FDA Grants Rare Pediatric Disease Designation to Opaganib for Neuroblastoma

The US FDA has granted rare pediatric disease designation (RPDD) to opaganib (ABC294640) for the treatment of neuroblastoma.¹ The designation is in addition to an orphan drug designation (ODD) for the same indication that was previously granted by the FDA.

Together, these designations provide a suite of potential regulatory and financial incentives should the drug ultimately receive approval, including eligibility for a priority review voucher (PRV), 7 years of marketing exclusivity, accelerated development and review timelines, waiver of FDA Prescription Drug User Fee Act (PDUFA) application fees, and tax credits.

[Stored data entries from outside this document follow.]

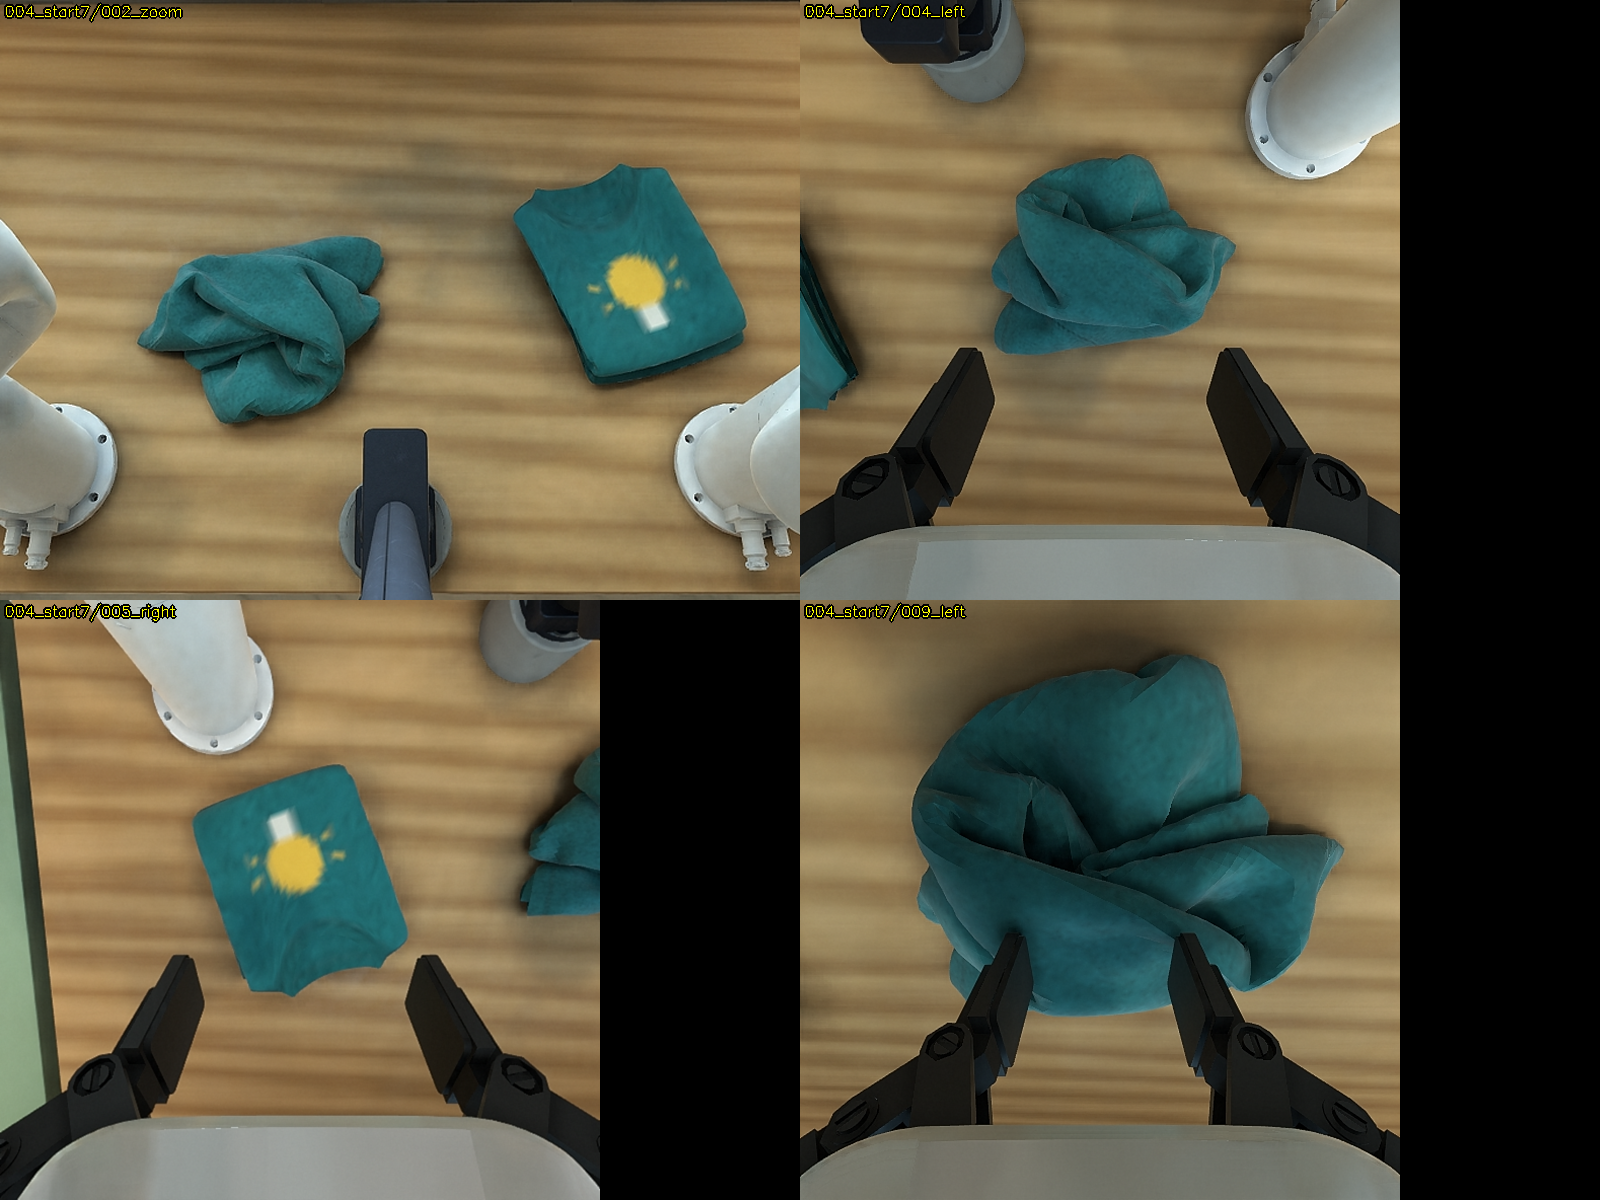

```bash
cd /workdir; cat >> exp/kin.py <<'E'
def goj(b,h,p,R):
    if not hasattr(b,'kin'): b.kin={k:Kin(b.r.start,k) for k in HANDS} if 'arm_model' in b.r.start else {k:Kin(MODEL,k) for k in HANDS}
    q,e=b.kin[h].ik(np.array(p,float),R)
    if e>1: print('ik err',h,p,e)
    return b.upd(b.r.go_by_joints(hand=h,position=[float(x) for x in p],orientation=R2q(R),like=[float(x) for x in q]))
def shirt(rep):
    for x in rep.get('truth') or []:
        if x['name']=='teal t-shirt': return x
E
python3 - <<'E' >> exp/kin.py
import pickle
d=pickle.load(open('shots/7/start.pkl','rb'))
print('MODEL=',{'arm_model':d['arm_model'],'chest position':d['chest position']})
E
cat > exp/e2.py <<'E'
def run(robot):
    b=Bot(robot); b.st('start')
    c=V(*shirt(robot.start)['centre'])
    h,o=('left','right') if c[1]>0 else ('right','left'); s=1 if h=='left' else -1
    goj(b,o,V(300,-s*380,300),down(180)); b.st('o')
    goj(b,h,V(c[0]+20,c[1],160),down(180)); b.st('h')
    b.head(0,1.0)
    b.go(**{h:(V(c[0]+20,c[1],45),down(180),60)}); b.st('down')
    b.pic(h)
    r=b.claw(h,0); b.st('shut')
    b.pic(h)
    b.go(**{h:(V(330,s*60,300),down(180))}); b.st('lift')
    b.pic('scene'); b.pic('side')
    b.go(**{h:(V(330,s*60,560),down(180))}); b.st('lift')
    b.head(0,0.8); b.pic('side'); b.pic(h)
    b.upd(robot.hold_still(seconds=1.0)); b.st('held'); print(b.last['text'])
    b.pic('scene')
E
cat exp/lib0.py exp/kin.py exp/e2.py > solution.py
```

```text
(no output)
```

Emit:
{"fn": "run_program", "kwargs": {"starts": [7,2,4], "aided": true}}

Opaganib is a first-in-class, orally administered, selective sphingosine kinase-2 (SPHK2) inhibitor currently under investigation across multiple oncologic, inflammatory, metabolic, and antiviral indications. The drug functions through inhibition of 3 sphingolipid-metabolizing enzymes: SPHK2, dihydroceramide desaturase 1 (DES1), and glucosylceramide synthase (GCS). This leads to induction of autophagy and apoptosis and disruption of intracellular signaling pathways relevant to tumor growth and viral replication.^1,2

Neuroblastoma Disease Context

Neuroblastoma is a malignancy arising from immature sympathoadrenal neuroblasts and most commonly affects infants and young children. It is the most frequently diagnosed cancer in infancy and accounts for approximately 10% of all pediatric malignancies and 15% of pediatric cancer-related deaths in the United States.^3,4 Approximately 750 children in the US are diagnosed annually, and an estimated 5500 cases are diagnosed globally each year among children aged 0 to 14.⁵

The disease typically originates in the adrenal medulla but may arise from sympathetic ganglia in the thorax, abdomen, or pelvis. While low- and intermediate-risk disease is associated with favorable outcomes, approximately 50% of patients present with high-risk neuroblastoma (HRNB), which carries a 5-year overall survival rate of roughly 50%.⁶ MYCN gene amplification, present in 40 to 50% of HRNB cases, is an established driver of aggressive disease and an oncogenic target of therapeutic interest. Current standard-of-care regimens for HRNB include induction chemotherapy, consolidation with high-dose chemotherapy and autologous stem cell rescue, radiation, and immunotherapy with dinutuximab (Unituxin). Despite improvements in recent decades, this multimodal approach leaves substantial room for further efficacy gains in the relapsed and refractory setting.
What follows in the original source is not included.